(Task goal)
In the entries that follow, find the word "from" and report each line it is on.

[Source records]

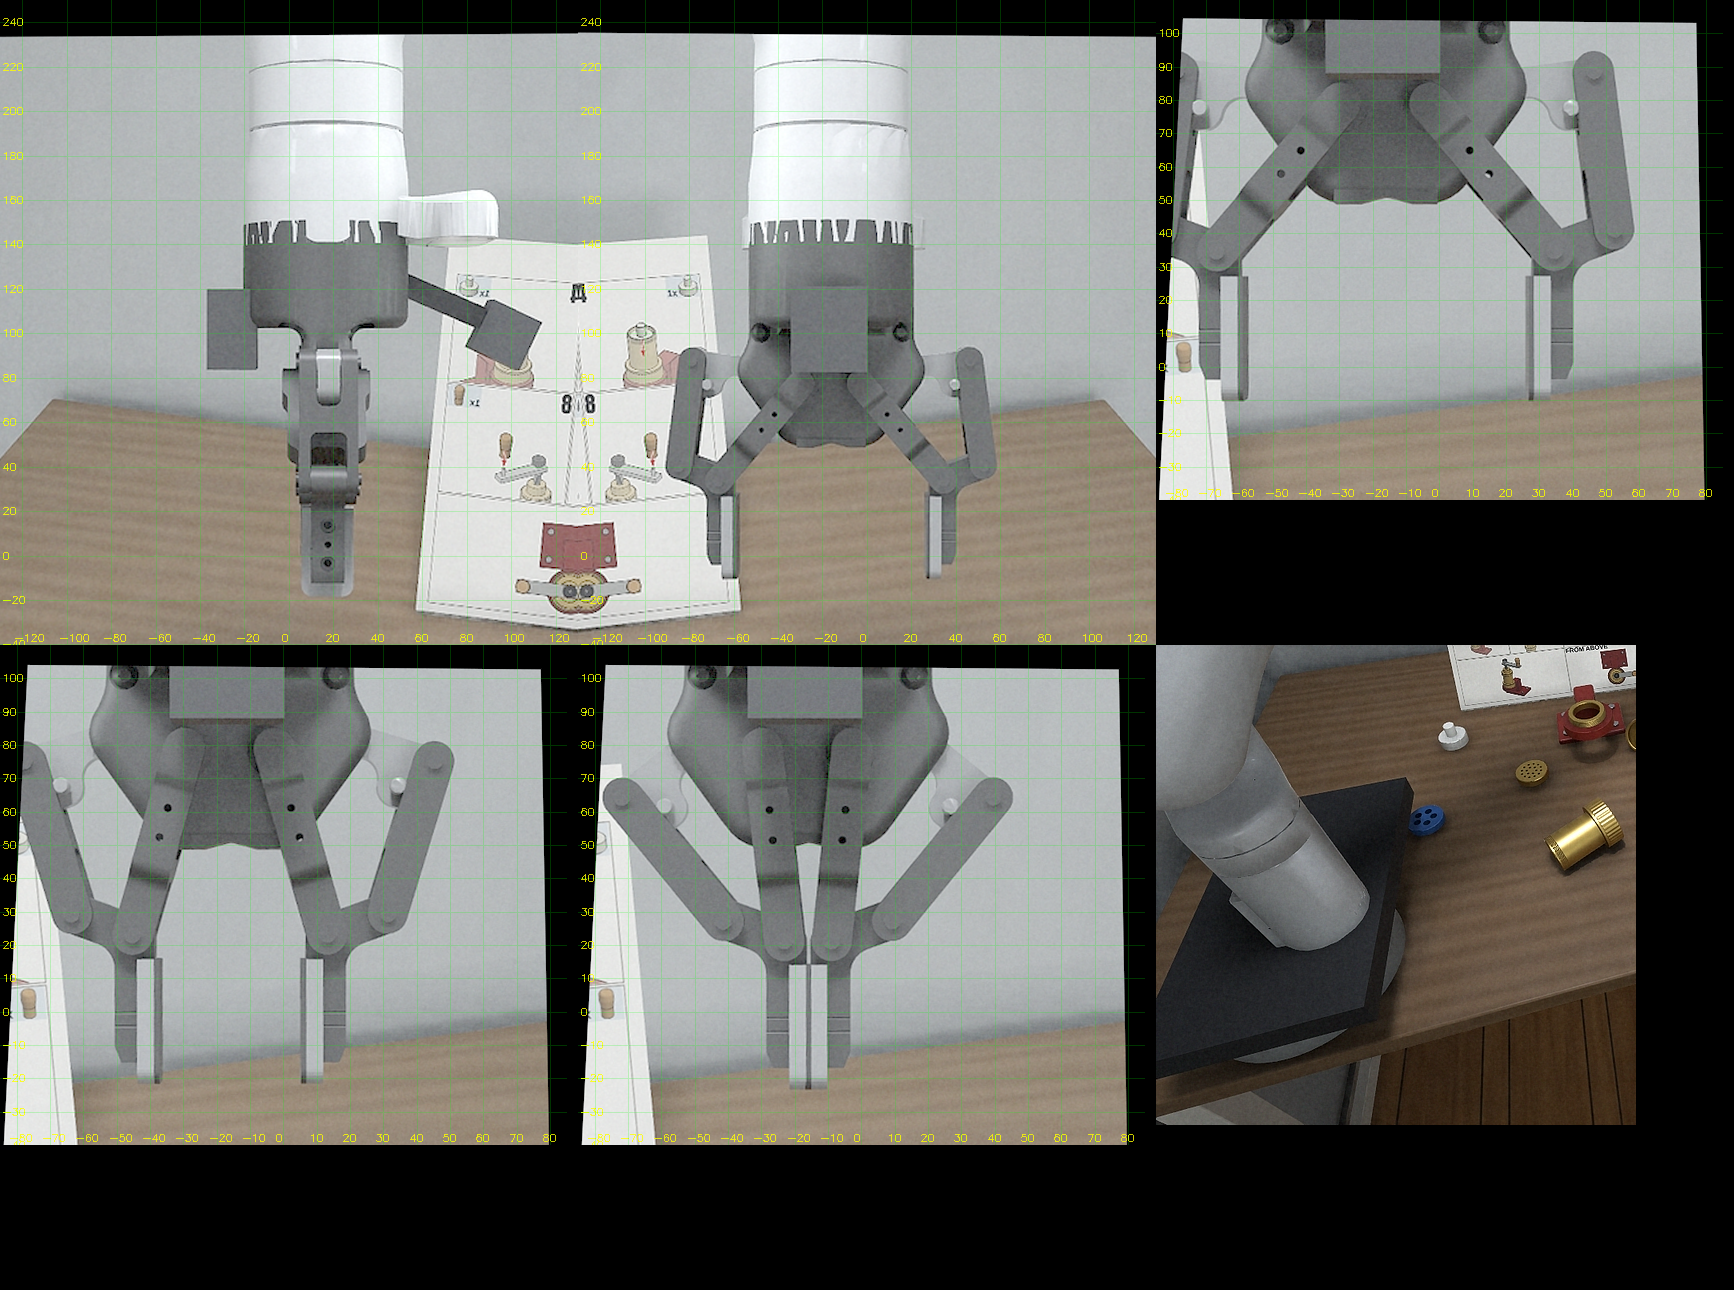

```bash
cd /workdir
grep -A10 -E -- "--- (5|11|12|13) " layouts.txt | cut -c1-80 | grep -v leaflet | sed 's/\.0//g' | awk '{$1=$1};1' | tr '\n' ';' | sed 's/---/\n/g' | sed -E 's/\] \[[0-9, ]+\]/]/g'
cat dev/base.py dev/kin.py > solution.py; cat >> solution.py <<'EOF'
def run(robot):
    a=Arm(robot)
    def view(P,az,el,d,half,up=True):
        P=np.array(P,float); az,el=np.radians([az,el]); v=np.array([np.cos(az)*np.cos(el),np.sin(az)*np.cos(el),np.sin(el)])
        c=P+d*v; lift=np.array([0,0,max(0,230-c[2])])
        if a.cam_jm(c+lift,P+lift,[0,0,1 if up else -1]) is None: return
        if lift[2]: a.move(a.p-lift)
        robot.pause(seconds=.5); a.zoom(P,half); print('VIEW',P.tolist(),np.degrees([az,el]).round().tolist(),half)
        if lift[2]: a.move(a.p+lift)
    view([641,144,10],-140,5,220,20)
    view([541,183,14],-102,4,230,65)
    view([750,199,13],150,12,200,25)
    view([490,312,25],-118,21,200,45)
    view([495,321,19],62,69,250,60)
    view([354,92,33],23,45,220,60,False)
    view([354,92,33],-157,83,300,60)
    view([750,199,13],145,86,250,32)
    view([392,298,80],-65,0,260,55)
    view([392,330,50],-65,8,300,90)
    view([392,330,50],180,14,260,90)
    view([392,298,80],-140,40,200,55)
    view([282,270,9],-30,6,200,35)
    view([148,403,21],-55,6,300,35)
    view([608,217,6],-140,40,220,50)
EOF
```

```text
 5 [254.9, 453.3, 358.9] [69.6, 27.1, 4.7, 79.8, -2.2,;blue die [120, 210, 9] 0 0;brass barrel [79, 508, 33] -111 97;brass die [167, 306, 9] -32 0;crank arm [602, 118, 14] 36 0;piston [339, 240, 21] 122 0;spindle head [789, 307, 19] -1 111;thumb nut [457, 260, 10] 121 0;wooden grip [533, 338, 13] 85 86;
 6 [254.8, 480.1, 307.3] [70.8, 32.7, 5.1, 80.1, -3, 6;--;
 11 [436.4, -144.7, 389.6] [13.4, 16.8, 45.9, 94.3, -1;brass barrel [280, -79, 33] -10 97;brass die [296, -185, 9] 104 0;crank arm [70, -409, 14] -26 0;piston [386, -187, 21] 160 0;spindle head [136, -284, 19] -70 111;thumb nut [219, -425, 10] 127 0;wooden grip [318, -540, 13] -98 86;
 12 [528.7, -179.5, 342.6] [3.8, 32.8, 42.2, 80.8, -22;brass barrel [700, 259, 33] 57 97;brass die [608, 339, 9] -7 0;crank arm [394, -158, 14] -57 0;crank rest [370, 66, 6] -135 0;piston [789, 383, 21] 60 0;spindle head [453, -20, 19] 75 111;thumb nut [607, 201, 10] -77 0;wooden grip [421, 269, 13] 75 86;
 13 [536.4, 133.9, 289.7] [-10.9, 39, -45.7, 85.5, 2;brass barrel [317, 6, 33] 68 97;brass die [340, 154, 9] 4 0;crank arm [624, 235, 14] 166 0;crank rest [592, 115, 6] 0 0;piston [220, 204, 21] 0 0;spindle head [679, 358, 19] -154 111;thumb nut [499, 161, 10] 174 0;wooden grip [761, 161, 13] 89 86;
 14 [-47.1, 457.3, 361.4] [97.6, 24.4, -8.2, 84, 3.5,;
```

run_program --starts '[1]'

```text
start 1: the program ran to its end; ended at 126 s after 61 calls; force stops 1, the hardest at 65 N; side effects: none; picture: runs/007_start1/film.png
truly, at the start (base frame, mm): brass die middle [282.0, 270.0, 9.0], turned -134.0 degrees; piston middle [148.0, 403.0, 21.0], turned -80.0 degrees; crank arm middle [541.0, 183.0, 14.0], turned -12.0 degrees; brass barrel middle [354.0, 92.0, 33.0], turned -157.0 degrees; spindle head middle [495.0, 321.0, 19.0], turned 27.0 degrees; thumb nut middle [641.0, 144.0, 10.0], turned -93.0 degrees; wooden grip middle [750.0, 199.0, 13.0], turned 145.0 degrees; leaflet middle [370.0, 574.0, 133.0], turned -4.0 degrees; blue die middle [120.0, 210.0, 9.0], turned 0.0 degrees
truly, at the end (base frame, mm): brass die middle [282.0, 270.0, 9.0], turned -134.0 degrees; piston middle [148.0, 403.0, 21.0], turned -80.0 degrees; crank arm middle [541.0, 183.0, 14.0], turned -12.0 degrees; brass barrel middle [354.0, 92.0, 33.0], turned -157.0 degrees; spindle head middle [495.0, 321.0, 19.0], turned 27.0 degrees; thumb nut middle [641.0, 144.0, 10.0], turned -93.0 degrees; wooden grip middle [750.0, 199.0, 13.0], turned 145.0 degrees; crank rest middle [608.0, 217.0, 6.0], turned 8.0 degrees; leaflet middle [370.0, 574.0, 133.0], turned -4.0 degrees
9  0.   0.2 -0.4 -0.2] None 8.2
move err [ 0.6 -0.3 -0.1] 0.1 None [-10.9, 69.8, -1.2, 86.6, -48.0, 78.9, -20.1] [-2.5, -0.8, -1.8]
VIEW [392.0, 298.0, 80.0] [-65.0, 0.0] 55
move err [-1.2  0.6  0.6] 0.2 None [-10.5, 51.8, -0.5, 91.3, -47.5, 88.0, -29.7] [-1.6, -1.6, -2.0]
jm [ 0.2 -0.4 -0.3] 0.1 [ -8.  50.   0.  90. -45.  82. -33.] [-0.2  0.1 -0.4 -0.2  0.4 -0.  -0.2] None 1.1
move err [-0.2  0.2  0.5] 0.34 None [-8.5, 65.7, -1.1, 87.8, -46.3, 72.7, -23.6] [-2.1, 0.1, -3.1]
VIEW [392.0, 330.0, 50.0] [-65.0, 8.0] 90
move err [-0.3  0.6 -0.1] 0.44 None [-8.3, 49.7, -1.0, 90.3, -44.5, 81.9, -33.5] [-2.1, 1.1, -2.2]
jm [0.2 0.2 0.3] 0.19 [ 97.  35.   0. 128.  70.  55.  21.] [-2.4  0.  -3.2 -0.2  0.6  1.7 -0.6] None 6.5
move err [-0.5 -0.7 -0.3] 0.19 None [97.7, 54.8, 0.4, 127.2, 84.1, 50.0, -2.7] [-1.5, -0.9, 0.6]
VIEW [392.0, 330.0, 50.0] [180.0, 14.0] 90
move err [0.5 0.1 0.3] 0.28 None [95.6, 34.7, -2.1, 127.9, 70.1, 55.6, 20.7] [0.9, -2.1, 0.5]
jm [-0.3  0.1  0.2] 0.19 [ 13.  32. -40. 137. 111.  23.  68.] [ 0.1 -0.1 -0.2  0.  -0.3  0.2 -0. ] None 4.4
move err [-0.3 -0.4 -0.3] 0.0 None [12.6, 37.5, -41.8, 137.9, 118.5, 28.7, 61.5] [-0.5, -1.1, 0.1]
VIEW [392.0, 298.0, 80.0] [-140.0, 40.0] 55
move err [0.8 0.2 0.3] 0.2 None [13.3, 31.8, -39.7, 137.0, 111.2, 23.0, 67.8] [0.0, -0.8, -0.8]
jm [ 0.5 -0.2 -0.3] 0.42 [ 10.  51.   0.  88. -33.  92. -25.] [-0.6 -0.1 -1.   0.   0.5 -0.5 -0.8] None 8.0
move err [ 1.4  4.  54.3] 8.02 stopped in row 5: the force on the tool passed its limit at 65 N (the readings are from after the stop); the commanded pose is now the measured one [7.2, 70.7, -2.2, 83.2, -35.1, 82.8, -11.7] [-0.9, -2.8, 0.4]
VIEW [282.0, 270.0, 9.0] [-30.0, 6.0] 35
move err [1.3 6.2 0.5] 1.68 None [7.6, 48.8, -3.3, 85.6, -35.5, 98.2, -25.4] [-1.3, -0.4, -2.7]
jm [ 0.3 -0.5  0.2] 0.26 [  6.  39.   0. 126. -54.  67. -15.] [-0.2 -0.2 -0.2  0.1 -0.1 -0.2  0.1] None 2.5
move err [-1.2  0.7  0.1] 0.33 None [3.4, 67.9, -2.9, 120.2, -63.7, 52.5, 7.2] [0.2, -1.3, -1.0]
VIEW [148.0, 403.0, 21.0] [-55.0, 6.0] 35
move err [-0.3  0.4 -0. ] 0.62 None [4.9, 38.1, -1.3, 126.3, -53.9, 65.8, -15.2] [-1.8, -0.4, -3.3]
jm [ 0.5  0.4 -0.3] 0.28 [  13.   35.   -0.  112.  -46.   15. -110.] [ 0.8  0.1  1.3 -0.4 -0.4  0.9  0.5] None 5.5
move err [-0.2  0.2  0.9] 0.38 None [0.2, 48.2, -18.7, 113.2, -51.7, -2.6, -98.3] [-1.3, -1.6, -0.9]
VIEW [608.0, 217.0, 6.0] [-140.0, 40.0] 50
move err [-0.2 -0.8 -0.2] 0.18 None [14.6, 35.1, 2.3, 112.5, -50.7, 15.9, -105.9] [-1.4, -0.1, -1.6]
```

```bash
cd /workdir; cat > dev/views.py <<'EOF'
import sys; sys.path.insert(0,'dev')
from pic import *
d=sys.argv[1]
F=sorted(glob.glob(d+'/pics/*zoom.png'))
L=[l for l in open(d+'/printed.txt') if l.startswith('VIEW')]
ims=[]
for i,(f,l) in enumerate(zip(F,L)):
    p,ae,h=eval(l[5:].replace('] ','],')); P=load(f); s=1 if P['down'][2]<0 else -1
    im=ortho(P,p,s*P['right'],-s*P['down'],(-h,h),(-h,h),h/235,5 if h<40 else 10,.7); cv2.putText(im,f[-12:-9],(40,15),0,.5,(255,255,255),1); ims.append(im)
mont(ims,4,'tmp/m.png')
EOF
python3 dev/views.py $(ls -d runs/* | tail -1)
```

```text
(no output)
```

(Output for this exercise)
move err [ 1.4  4.  54.3] 8.02 stopped in row 5: the force on the tool passed its limit at 65 N (the readings are from after the stop); the commanded pose is now the measured one [7.2, 70.7, -2.2, 83.2, -35.1, 82.8, -11.7] [-0.9, -2.8, 0.4]
from pic import *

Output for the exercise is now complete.